Yesterday the Supreme Court sent a key affirmative action case, Fisher v. University of Texas, back to the lower court for tougher scrutiny.
The court returned the case to the 5th Circuit Court of Appeals “with orders to require the university to prove that ‘available, race-neutral alternatives do not suffice’ to prove enough diversity,” says Stuart Taylor, Jr., a top legal journalist and author of the recent book, Mismatch: How Affirmative Action Hurts Students It’s Intended to Help, and Why Universities Won't Admit It.
Yet the ruling on Monday is being bandied about as a win by both sides.
After the 7-1 ruling, Abigail Fisher, the young white woman who sued the University of Texas at Austin in 2008 for denying her admission based on its policy of racial preferences, said, “I am very confident U.T. won’t be able to use race as a factor in admissions in the future.”
Civil rights groups across the country also claimed victory. The NAACP said, “(We’re) pleased that equal opportunity in education was preserved by the Supreme Court.” Sherrilyn Ifill, head of the group’s legal defense and educational fund, added, “We’re gratified that the court has essentially upheld that framework.”
Who’s right? Who’s wrong? It’s tricky. Here’s why.
Taylor, in an interview with The Fiscal Times after the ruling, said that Justice Anthony Kennedy, in his majority opinion, “wasn’t criticizing the University of Texas’s program as much as he was criticizing the lower court for not giving it stricter scrutiny. Essentially he wants them to run it through their process one more time,” more rigorously. “The lower court can’t just rubber stamp the university’s practices in admissions decisions.
“That said, it’s not quite clear what the University of Texas will have to prove in order to satisfy Justice Kennedy,” Taylor added. “He doesn’t give much insight into that. The university did what it could to show justification for its racial preferences.”

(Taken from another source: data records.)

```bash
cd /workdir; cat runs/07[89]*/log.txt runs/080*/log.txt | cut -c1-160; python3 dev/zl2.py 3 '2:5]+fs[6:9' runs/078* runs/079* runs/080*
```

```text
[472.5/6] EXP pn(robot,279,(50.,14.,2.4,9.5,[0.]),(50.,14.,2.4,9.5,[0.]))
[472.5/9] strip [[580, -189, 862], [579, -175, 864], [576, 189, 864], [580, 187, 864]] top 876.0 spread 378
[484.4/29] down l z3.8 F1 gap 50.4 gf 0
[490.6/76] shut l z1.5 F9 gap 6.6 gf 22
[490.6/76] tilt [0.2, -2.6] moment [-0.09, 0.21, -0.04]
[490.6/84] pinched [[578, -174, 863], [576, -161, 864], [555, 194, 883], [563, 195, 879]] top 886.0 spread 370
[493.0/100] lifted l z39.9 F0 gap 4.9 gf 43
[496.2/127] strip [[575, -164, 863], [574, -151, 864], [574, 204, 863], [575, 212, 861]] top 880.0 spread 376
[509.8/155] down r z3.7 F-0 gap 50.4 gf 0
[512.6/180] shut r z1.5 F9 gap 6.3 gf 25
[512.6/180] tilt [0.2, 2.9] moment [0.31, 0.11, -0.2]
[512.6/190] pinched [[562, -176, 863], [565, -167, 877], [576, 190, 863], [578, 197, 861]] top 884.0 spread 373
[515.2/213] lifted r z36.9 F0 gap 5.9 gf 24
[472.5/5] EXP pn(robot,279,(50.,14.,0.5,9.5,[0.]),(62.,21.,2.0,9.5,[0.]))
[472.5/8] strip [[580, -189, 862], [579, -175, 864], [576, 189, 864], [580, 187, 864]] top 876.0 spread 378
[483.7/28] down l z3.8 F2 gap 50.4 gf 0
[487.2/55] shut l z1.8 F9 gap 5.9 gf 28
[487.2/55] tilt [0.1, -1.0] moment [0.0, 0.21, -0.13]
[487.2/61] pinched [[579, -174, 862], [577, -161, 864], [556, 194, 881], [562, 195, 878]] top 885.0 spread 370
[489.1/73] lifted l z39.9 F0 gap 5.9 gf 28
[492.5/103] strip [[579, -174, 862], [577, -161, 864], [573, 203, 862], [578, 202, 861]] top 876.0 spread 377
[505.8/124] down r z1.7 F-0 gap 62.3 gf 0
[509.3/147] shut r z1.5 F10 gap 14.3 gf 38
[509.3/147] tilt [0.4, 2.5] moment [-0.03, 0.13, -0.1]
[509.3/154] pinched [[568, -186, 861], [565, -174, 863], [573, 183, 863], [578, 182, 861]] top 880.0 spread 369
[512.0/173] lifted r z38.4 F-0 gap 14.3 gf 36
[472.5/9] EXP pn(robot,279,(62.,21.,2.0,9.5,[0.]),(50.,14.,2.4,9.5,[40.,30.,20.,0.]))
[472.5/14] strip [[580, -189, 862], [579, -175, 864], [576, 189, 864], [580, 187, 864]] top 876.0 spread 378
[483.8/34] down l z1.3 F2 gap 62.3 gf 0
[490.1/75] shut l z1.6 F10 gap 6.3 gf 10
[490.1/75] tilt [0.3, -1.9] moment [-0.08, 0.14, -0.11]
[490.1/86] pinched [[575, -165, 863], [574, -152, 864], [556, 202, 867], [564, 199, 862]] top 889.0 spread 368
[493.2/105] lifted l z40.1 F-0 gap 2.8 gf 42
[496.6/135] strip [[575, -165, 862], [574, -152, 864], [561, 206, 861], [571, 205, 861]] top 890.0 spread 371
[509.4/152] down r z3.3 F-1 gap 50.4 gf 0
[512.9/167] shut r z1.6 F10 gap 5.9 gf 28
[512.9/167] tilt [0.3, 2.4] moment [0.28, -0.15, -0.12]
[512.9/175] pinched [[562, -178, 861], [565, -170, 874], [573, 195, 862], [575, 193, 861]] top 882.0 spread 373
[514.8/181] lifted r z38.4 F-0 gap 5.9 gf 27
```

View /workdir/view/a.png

Taylor – a critic of using large racial preferences to make decisions about which students get spots at colleges and universities and which don’t – has a number of worries associated with the case, and with the use of racial preferences overall.
“First, I hope this case opens the way for a healthy shift of focus away from legal abstractions and toward the growing body of evidence that large preferences harm many intended beneficiaries and reduce socioeconomic diversity,” he said. Taylor and Mismatch coauthor Richard Sander cite evidence in their book that once admitted because of race, many minority students simply can’t keep up – so their educational outcomes are actually worse.
“I’m talking about 200, 300, even 400-point SAT gaps between the white kids and the blacks inside the same university, with the Asians even higher than the whites,” said Taylor. “The schools have been going to great lengths to bring in students who are minimally qualified to attend their universities because they want to get that diversity.”
His second worry regards the prohibitive cost of any future lawsuits on this issue – which is why he believes racial preferences in admissions decisions are here to stay for the foreseeable future.
“They (the lawsuits) are expensive. Most kids who might think about filing them want to get on with their lives. Filing a lawsuit also invites a lot of hostile attention to whoever the plaintive is. Abigail Fisher’s been run through the mill… that would (give pause) to others. It’s going to be even more expensive than it was in this case to bring future lawsuits and it’s unclear where the money would come from to finance them.”
Finally, said Taylor, “Though almost everybody uses the term affirmative action, the public doesn’t understand that affirmative action boils down to racial preferences. That means: We’ll take this one ahead that one, because this one is black and that one is Asian. Just about every selective college in the country, with the possible exception of a few private Christian colleges, is systematically advancing black and Hispanic kids ahead of similarly situated white and Asian kids with better grades and board scores.”
Will the universities tweak what they’re doing in light of Monday’s decision?
“They’re already doing a fair amount of that,” said Taylor. “In the Texas system, they supposedly have socioeconomic preferences. They have preferences for students with a single mom. They can produce data on how many people from each category they’ll get with the racial preference, and presumably how many fewer they would get if they didn’t use racial preferences. It’s a complicated business to try to draw a principled line on how much racial preference is ‘too much.’”
After Monday’s ruling by the High Court, Taylor says that “the universities are all breathing a big sigh of relief. They were afraid this decision might require them to make some changes. I don’t think anybody watching the case seriously believed the court was going to ban the use of racial preferences – but I did think it might require those preferences to be not so pervasive. Now I think the universities think they don’t have to change a thing.”